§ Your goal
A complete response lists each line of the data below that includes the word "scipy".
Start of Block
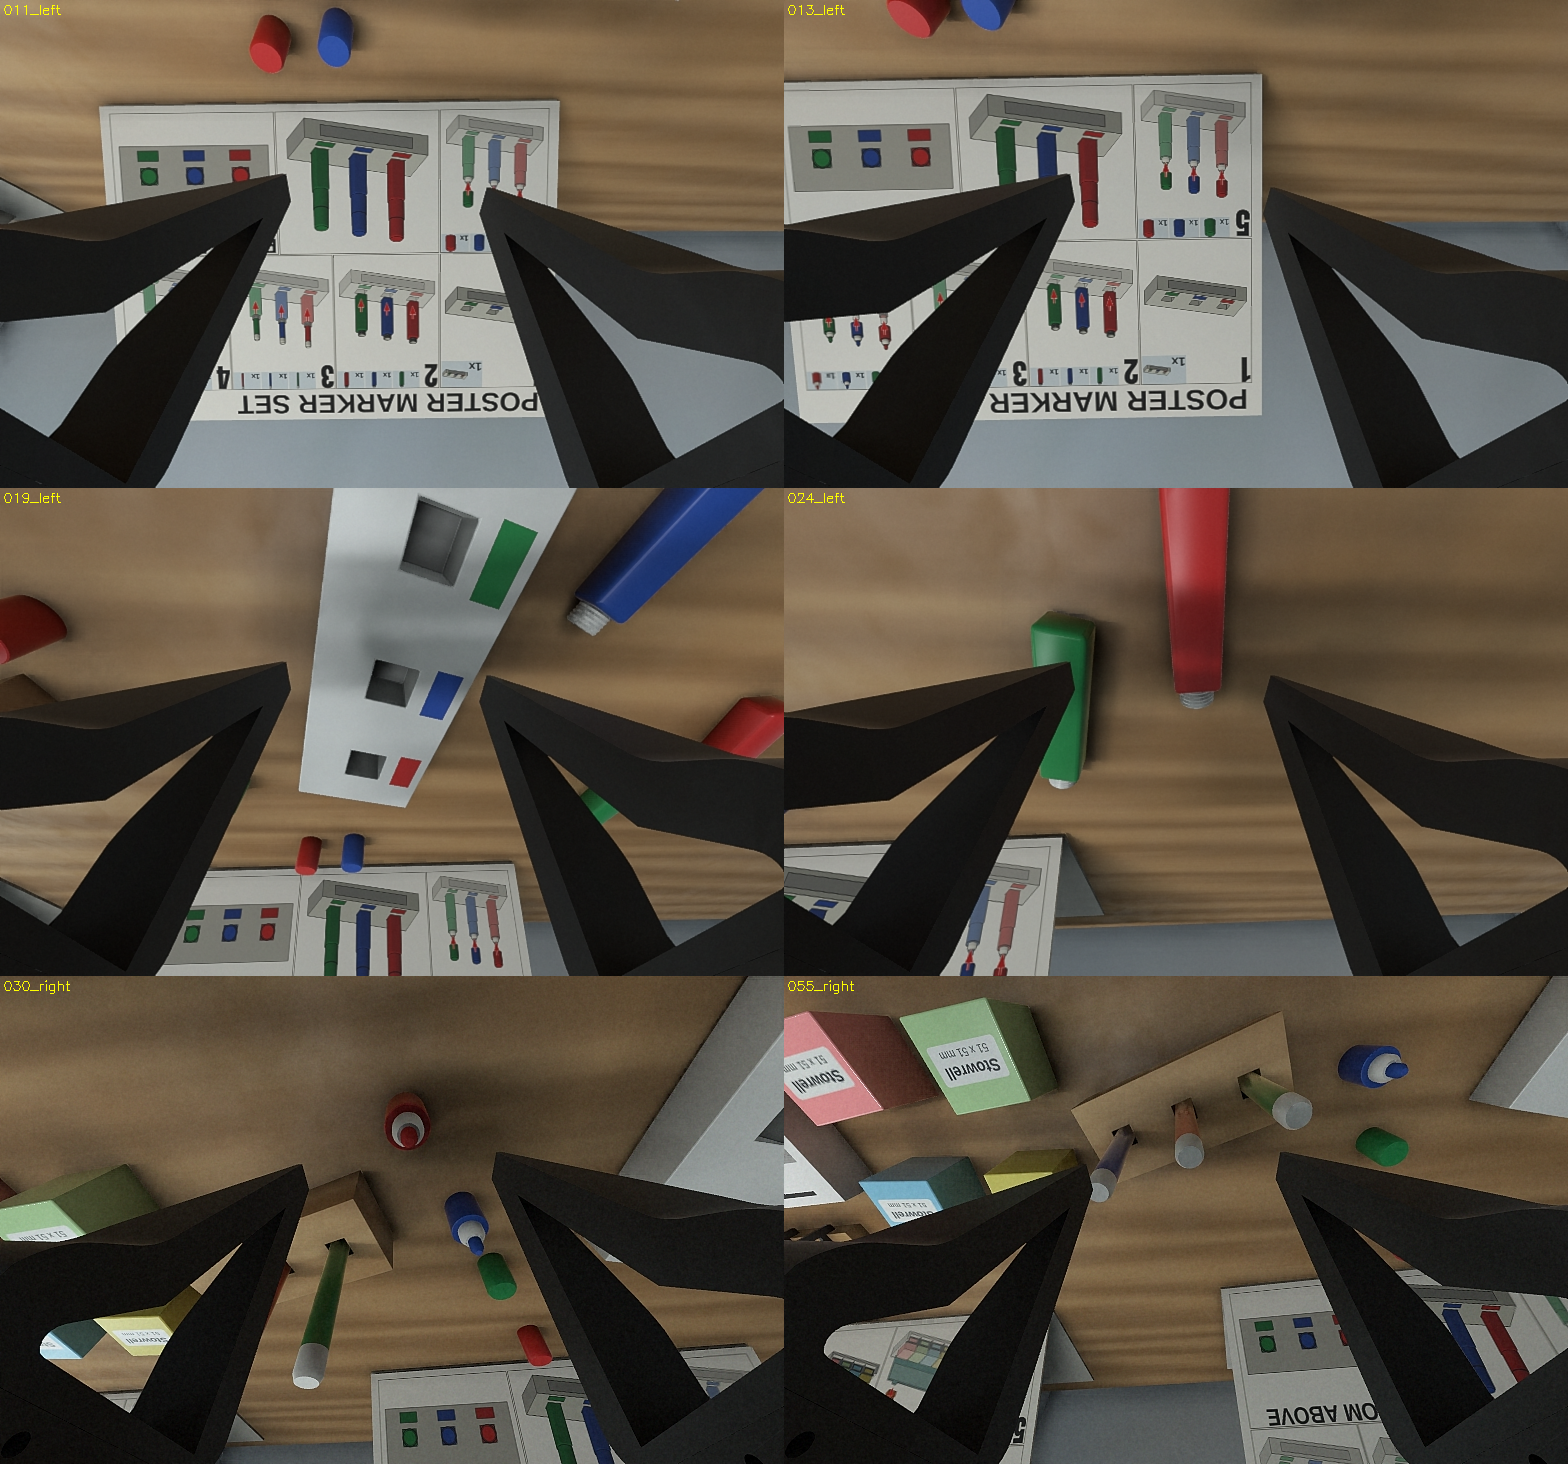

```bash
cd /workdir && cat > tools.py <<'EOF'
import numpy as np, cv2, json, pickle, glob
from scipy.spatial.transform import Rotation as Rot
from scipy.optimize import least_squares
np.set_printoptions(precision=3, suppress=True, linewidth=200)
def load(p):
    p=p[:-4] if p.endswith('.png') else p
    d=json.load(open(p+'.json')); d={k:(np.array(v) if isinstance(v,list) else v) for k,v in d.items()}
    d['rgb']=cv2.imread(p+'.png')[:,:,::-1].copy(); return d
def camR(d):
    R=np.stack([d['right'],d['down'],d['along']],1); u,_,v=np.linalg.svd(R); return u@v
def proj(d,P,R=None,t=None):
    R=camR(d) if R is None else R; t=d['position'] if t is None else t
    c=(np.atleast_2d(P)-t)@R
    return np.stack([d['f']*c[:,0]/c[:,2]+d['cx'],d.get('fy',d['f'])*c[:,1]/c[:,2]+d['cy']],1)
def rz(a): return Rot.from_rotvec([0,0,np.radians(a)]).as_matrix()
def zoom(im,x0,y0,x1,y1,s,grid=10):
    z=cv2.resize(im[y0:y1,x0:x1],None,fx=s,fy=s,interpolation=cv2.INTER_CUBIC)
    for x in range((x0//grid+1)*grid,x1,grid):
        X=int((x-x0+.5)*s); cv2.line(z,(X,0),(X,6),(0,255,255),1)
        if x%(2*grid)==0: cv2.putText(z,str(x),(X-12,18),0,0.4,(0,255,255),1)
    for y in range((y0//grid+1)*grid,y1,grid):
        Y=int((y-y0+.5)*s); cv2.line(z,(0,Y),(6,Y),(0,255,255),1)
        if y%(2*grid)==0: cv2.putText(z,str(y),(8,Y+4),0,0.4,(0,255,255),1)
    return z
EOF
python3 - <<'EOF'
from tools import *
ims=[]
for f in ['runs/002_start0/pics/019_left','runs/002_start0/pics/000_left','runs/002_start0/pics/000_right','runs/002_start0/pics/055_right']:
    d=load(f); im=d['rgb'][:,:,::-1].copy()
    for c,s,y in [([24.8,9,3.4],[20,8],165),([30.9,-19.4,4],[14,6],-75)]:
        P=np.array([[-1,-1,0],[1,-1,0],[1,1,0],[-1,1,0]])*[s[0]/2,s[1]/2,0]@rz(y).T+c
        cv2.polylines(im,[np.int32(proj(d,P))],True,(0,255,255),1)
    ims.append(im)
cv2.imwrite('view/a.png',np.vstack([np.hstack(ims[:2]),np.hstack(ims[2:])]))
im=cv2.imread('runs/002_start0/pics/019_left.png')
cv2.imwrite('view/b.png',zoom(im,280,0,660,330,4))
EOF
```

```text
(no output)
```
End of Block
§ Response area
from scipy.spatial.transform import Rotation as Rot
from scipy.optimize import least_squares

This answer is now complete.